Aunque al principio no se atrevieron a responder, no tuvieron más remedio que reconocer que se habían llevado la barca.

—Saavedra nos trataba muy mal —se excusó Simón de Brito—. Sólo queríamos volver a las Molucas.

—¿Y dejasteis a la nave sin su batel?

Ninguno de los dos cabecillas respondió, pues sabían de sobra lo que significaba para un barco no poder disponer de un medio para desembarcar.

—Os llevaré a Tidor conmigo para juzgaros. El capitán De la Torre decidirá vuestro destino.

Los portugueses miraron a su alrededor buscando una salida, pero una treintena de nativos armados, mirándoles con caras de pocos amigos, les hizo ver lo inútil de su intentona.

Cuando Urdaneta llegó a Tidor con sus prisioneros se encontraron con que Saavedra había vuelto, al haber encontrado vientos contrarios. En cuanto el capitán de la nave vio a los portugueses, se abalanzó sobre ellos desenfundando su cuchillo.

—¡Hijos de perra! —exclamó enfurecido—. ¡Os voy a matar a todos!

¡Criminales! ¡Habéis puesto en peligro la vida de toda la tripulación! ¡Pagaréis por lo que habéis hecho...!

Y lo habrían pagado muy caro de no haber sido por la intervención conjunta de De la Torre y Urdaneta, que consiguieron desarmarle.

—Tendrán un juicio justo —exclamó el jefe de los castellanos—. No somos bárbaros.
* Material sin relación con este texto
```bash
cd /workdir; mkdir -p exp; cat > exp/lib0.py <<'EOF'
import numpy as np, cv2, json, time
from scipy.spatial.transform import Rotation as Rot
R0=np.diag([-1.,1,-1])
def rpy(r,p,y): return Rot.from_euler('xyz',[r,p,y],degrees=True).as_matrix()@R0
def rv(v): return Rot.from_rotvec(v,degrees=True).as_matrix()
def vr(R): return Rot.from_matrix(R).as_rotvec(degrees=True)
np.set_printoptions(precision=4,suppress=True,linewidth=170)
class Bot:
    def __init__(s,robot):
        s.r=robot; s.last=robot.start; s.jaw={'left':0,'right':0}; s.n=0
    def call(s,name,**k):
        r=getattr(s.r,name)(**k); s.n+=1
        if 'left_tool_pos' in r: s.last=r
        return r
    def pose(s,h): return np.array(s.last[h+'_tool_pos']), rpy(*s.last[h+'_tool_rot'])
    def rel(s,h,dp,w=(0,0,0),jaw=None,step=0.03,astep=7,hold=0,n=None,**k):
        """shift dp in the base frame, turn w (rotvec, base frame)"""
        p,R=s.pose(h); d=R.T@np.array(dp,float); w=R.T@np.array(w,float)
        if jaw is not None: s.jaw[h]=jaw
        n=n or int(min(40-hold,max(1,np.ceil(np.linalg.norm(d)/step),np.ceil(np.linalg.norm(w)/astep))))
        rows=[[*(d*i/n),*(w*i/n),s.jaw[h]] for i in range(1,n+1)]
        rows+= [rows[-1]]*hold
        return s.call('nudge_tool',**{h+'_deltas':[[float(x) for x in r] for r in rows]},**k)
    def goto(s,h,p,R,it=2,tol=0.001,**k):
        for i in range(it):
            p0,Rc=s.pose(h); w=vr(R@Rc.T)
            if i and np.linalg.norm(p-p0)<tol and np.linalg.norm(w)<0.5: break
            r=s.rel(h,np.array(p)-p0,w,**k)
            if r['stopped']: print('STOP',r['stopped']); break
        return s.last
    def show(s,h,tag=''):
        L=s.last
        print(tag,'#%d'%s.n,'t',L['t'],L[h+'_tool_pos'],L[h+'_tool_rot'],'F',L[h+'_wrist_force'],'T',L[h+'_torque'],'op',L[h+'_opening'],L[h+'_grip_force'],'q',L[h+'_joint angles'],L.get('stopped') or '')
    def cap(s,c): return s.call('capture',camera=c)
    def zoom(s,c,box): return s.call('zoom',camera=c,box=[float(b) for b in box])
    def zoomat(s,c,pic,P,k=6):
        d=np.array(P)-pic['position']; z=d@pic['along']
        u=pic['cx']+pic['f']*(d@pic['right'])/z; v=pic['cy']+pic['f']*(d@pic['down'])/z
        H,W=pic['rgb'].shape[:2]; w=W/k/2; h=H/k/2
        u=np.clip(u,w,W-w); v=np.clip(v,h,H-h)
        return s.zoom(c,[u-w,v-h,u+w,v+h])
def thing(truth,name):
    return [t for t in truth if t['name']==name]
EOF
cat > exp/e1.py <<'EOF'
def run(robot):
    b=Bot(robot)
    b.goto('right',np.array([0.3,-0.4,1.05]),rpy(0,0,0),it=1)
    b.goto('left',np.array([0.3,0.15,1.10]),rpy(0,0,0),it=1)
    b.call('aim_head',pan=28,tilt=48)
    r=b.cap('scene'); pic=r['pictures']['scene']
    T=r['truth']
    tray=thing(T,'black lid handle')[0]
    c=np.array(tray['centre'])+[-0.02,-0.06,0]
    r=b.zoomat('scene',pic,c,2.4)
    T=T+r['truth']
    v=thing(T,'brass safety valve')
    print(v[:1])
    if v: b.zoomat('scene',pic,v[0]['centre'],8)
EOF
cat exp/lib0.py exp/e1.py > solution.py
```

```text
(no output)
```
El juicio se llevó a cabo durante los días siguientes, en los que, sin necesidad de tormento de ninguna clase, los desertores confesaron que se habían querido alzar con la nave, pero que al no poder hacerlo se fugaron con el batel.

Después de escuchar a todos los testigos, De la Torre dictó una sentencia inapelable que condenaba a Simón de Brito a ser arrastrado por la ciudad de Tidor con pregón real que publicaba su delito, y más tarde a ser degollado y hecho su cuerpo cuartos, que deberían ser puestos en los cuatro cantones de la isla a fin de que todos los que pasasen por allí lo viesen y escarmentasen. A Hernán Romero le mandó ahorcar. La sentencia fue ejecutada el 17 de diciembre de 1528.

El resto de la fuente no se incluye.